|Publication number||US4958692 A|
|Application number||US 07/323,575|
|Publication date||25 Sep 1990|
|Filing date||14 Mar 1989|
|Priority date||15 Mar 1988|
|Also published as||CA1335500C, EP0333450A1|
|Publication number||07323575, 323575, US 4958692 A, US 4958692A, US-A-4958692, US4958692 A, US4958692A|
|Inventors||Charles A. Anderson|
|Original Assignee||Anderson Charles A|
|Export Citation||BiBTeX, EndNote, RefMan|
|Patent Citations (13), Referenced by (18), Classifications (11), Legal Events (4)|
|External Links: USPTO, USPTO Assignment, Espacenet|
This invention relates to downhole stabilisers for use in the drill strings employed to form oil and gas wells.
Downhole stabilisers are tools which are coupled into the drill string to bear against the wall of the drilled hole and thus centralise the drill string in the hole. Such stabilisers often have several spiral fin-like blades externally studded with wear-resistant inserts. The gaps between the stabiliser blades allow relatively free passage of drilling mud and fine debris. Although necessary for the stability of drill strings, conventional downhole stabilisers have the disadvantage of presenting frictional resistance to rotation of the drill string in the drilled hole, and frictional resistance to raising and lowering of the drill string in the hole.
A downhole tool not unlike a stabiliser is a device known as a reamer, which serves to smooth and enlarge the drilled hole by means of peripheral cutters carried on the reamer. Some types of reamer are known in which the cutters are in the form of peripherally-mounted rollers which rotate on axes parallel to but offset from the central axis of the drill string. Apart from torque specifically required for reaming, it may be expected that the turning resistance of a roller reamer is lower than for a non-rolling reamer, but undiminished for lifting and lowering. Thus, even if a stabiliser were fitted with rollers to diminish turning friction, friction incurred during lifting and lowering would not be diminished.
It is therefore an object of the present invention to provide a downhole stabiliser in which such problems of friction are obviated or mitigated.
Embodiments of the invention will now be described, by way of example, with reference to the accompanying drawings, in which:
FIG. 1 is an external elevation of a conventional downhole stabiliser modified in accordance with the invention;
FIG. 2 is a transverse cross-section of a downhole stabiliser similar to that shown in FIG. 1;
FIG. 3 is a view, to an enlarged scale and in greater detail, of part of the arrangement shown in FIG. 2; and
FIG. 4 is a view corresponding to FIG. 3 of a modified embodiment.
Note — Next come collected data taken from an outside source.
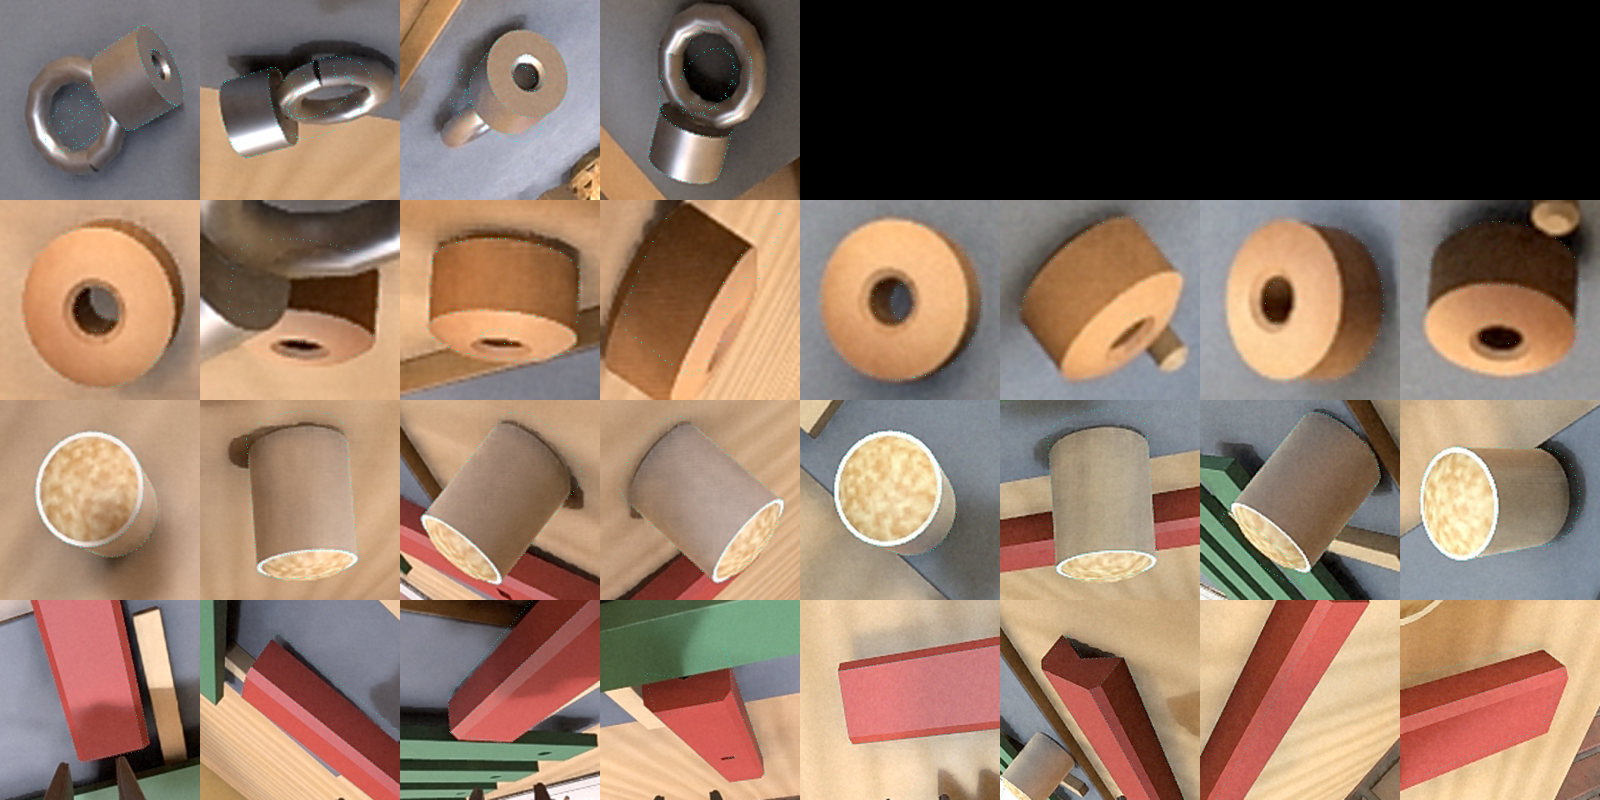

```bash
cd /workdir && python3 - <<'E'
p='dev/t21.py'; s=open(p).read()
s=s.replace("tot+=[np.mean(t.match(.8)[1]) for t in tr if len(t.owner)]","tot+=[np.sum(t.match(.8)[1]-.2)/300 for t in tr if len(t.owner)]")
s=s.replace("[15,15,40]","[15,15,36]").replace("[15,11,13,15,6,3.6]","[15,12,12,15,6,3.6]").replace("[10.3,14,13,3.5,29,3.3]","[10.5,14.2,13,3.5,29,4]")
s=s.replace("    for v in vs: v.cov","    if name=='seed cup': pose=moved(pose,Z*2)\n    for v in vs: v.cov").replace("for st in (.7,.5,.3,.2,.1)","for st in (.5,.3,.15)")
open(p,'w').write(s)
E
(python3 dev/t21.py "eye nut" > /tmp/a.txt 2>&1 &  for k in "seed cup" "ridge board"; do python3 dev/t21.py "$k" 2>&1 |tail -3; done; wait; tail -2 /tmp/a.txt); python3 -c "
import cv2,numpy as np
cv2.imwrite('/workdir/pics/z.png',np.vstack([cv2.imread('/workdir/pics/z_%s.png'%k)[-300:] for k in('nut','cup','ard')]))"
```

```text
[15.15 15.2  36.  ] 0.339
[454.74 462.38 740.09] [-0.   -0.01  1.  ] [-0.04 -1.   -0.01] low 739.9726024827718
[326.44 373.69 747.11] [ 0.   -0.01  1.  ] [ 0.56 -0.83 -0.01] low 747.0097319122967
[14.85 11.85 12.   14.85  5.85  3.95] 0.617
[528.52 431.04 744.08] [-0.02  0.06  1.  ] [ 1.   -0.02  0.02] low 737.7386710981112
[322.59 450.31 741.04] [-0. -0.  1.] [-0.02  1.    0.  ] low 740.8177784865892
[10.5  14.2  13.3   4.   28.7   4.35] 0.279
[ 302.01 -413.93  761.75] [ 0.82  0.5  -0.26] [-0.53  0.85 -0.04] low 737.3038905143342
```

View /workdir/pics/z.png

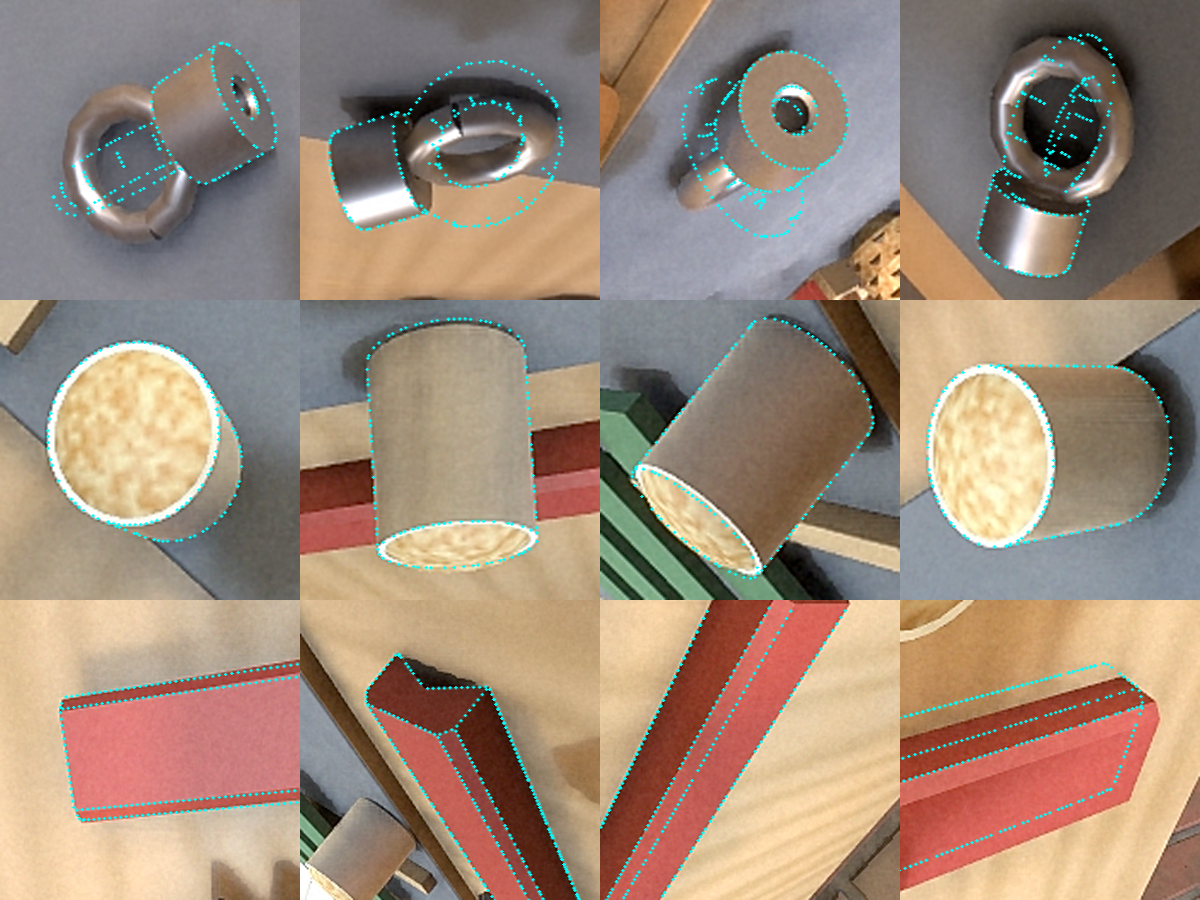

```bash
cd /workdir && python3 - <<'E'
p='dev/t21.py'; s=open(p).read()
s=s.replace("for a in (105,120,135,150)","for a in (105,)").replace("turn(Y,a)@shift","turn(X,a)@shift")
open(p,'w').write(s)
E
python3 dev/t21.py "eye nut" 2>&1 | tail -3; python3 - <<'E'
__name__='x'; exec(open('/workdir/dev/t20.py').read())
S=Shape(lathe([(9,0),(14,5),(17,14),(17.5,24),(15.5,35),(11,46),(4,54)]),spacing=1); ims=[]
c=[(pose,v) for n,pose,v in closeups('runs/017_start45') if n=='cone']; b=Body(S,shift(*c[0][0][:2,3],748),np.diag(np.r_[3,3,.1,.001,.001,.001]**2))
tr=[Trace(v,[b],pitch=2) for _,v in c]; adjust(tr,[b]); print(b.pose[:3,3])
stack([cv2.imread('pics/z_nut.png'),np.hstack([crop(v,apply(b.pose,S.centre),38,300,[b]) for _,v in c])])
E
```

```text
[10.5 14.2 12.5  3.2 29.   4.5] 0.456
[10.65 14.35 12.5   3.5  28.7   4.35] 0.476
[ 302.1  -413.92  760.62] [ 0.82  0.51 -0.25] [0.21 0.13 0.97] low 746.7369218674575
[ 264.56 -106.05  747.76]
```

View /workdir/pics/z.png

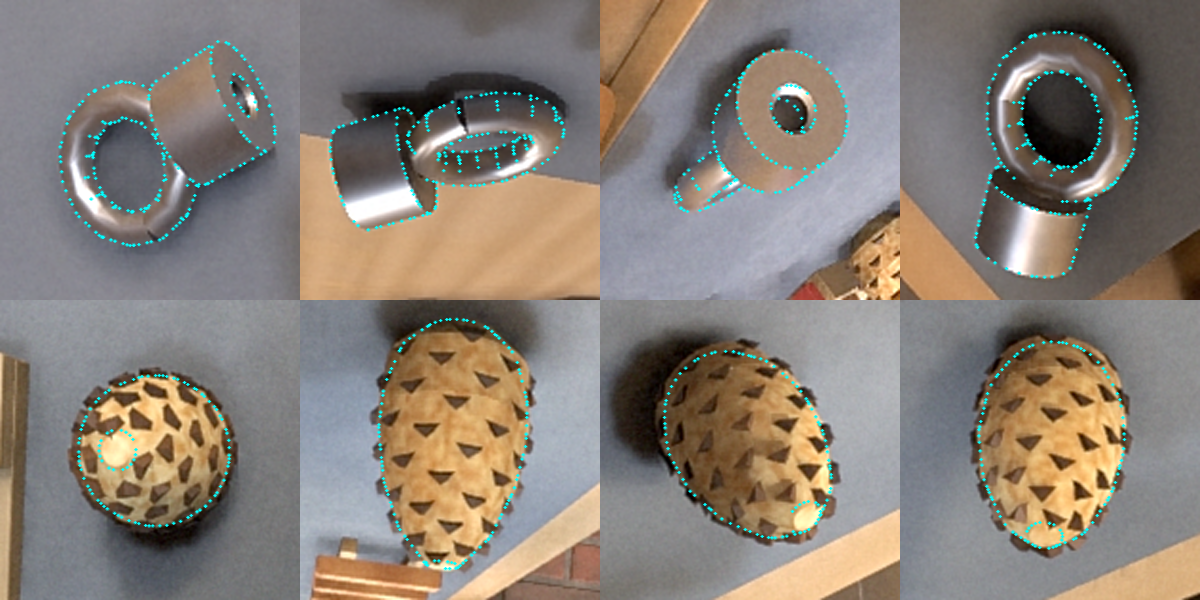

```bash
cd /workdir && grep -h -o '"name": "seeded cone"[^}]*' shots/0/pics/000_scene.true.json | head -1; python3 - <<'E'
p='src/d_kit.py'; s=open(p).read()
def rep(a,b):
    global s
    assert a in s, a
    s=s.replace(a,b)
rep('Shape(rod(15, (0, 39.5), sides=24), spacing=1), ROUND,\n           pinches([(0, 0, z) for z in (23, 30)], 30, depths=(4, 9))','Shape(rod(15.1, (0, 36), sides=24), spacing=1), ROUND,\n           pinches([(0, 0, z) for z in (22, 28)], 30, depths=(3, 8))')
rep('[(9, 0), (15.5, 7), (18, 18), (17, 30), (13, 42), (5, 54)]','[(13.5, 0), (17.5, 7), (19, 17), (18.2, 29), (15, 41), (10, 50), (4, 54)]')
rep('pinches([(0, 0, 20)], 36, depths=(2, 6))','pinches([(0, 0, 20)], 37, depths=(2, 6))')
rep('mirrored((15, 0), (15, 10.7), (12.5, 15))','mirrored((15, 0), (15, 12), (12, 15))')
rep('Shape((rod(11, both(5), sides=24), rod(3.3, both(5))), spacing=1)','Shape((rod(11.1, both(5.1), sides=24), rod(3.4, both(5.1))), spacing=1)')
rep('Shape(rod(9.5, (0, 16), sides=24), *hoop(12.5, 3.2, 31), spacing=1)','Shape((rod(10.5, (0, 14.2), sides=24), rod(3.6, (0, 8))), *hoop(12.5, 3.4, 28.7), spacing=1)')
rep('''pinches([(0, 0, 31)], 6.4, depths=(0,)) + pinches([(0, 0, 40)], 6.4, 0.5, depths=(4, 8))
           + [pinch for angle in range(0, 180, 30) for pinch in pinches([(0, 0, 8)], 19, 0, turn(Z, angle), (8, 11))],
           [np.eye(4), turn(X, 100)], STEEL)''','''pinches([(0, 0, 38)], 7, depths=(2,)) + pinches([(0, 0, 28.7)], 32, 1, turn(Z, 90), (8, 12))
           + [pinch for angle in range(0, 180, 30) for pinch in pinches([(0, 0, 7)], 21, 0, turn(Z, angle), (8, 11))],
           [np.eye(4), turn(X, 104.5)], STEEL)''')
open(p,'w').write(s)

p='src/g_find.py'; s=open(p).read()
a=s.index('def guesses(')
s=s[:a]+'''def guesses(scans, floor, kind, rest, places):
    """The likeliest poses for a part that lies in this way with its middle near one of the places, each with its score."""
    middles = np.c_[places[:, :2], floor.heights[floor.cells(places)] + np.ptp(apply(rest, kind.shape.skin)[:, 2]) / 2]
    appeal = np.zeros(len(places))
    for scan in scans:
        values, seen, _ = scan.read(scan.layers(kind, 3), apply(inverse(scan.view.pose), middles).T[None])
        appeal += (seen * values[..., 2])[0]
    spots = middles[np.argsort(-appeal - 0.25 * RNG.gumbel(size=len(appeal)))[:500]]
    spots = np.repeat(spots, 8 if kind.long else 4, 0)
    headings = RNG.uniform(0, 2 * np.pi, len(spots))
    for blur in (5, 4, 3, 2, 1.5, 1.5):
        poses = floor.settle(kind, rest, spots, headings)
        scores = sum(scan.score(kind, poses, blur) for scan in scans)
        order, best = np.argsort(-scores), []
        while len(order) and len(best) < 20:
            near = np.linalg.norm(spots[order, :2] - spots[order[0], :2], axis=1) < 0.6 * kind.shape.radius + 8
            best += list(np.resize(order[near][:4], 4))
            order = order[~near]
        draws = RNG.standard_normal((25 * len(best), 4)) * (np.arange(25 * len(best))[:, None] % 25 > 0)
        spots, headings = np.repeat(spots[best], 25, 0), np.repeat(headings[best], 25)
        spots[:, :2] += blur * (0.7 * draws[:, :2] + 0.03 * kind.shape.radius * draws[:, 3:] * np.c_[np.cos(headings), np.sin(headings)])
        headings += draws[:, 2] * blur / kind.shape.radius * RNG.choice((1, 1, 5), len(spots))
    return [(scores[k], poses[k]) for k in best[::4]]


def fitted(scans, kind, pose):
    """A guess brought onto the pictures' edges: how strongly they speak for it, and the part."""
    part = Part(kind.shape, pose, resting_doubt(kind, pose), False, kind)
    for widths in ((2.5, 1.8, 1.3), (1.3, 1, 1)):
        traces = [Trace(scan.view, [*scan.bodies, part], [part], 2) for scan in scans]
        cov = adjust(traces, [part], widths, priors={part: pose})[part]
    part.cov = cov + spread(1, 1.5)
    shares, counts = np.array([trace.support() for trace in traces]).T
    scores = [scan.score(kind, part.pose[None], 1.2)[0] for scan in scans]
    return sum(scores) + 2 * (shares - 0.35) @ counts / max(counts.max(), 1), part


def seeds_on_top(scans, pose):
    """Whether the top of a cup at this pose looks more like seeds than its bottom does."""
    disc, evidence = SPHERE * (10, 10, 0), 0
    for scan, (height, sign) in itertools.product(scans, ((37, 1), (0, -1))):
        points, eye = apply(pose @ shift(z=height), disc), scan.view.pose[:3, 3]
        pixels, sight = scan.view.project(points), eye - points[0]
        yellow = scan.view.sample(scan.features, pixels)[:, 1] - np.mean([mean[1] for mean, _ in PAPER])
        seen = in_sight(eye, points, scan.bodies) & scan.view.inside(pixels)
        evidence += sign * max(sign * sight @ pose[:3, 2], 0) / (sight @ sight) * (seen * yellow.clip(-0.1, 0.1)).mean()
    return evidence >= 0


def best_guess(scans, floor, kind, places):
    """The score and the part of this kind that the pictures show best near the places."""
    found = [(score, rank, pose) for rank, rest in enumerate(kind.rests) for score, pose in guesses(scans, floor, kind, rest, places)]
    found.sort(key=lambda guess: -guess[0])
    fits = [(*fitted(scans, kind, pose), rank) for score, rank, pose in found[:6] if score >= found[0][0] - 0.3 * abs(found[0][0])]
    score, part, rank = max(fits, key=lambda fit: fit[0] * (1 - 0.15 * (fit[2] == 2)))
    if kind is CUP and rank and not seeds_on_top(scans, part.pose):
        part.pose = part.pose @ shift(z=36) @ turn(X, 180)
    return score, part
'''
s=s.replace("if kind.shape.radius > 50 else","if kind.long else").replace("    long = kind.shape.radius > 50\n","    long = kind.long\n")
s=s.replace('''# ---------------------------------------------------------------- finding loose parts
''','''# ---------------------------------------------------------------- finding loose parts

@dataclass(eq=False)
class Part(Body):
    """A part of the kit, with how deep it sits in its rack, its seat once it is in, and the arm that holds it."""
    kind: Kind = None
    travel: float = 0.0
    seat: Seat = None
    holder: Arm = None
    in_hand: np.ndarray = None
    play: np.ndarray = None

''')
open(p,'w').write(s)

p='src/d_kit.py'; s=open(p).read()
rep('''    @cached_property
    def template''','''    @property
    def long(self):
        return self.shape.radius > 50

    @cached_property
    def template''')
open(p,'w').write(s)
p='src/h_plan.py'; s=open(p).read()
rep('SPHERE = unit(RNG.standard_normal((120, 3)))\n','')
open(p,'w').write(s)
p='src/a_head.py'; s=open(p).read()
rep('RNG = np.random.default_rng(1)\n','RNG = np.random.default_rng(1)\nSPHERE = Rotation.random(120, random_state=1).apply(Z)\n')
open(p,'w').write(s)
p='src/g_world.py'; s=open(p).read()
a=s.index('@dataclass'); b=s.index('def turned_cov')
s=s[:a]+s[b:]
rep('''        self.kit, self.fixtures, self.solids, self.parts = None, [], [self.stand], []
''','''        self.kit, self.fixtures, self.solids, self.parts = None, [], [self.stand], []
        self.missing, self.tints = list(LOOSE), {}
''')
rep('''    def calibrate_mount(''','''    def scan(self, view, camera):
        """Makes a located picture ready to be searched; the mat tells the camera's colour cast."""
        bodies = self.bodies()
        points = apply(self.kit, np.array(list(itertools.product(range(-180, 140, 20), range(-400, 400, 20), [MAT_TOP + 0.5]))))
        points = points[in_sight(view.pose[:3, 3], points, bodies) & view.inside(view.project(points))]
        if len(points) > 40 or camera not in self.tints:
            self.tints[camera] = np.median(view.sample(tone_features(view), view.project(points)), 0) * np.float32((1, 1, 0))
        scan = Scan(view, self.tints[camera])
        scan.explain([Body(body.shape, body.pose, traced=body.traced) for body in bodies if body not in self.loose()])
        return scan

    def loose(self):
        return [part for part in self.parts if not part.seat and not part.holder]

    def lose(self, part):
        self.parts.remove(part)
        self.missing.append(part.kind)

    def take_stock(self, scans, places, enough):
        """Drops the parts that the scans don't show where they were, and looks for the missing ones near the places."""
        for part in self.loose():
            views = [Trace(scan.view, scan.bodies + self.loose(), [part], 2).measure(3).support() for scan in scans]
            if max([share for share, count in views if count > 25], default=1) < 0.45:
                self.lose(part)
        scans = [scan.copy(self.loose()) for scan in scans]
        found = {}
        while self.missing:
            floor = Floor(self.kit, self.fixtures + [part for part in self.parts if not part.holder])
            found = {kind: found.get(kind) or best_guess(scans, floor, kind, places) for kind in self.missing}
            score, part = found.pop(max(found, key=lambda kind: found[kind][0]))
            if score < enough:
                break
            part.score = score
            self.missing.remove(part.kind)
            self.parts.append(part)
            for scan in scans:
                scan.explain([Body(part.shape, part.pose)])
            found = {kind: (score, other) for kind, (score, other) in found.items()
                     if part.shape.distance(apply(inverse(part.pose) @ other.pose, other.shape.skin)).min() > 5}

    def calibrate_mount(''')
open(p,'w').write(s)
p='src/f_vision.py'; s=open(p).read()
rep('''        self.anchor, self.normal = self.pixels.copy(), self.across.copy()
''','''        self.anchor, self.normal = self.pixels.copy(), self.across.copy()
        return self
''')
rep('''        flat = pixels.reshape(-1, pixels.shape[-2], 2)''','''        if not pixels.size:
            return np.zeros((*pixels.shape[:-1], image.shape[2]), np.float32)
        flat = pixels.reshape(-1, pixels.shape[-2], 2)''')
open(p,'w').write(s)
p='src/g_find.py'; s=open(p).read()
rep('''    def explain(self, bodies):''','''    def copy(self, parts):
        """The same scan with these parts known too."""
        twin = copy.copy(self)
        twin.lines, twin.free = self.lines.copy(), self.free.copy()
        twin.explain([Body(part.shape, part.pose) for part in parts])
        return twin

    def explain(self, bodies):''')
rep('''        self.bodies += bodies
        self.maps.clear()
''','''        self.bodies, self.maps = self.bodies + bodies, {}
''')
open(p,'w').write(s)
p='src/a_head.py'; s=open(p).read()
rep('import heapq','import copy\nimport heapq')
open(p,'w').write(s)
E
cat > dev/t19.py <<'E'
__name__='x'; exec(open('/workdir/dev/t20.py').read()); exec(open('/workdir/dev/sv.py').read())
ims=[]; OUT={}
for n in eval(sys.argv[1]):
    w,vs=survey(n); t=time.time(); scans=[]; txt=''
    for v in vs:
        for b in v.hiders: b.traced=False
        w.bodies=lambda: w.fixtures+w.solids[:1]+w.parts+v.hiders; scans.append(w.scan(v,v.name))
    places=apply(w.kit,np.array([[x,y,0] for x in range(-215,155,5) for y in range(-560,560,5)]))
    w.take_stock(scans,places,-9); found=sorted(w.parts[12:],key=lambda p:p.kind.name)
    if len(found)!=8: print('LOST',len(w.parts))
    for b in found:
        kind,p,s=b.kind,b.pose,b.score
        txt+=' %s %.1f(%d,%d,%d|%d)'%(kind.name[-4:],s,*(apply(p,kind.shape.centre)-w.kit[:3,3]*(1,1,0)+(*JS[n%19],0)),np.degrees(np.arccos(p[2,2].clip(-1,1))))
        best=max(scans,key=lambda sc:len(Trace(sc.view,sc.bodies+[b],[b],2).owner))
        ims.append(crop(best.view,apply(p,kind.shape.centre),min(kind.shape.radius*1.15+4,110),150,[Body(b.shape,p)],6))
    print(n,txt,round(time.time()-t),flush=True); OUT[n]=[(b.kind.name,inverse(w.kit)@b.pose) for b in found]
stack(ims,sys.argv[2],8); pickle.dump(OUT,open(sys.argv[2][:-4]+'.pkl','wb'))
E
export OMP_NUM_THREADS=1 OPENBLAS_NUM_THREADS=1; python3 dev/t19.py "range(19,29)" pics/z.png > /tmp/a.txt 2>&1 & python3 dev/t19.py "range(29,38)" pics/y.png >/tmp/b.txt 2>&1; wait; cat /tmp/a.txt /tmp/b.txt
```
Referring first to FIG. 1, this shows an external elevation of a typical downhole stabiliser 10, with end connections omitted. The stabiliser 10 has a generally cylindrical body 12 with a through bore 14 from end to end on the central axis for the passage of drilling fluids and the like. The stabiliser body 12 peripherally mounts three equi-spaced blades 16 which extend along the axial length of the body 12, each in a helical configuration. The outer edge surfaces 18 of the blades 16 will (in normal use) bear against the wall of a hole drilled by a drill string (not shown) of which the stabiliser 10 forms part, as is known in the art of drilling oil and gas wells. The helical configuration of the outer edge surfaces 18 of the blades 16 assist in equalising the distribution of radial loads around the stabiliser 10 in use, while the gaps between the blades 16 permit the upward passage of spent drilling mud and drilling debris past the exterior of the stabiliser 10.
In accordance with the invention, the outer edge surfaces 18 of the blades 16 are each provided with a distributed array of omni-directional rolling element bearings 20, preferably in the form of large-diameter bearing balls as shown in FIG.
1. In one embodiment, the bearing balls 20 may be 2 1/4 inches (5.7 centimetres) in diameter for a blade surface 18 having a width of about five inches (12.7 centimetres). The bearing balls 20 may be equi-spaced in a single row along the length of each blade 16 or may be arranged in two staggered rows down each blade surface 18 to form a zig-zag pattern which maximises the distribution of forces in use. Each bearing ball 20 will normally be held partly recessed in a respective pocket formed in the blades 16, as will now be described.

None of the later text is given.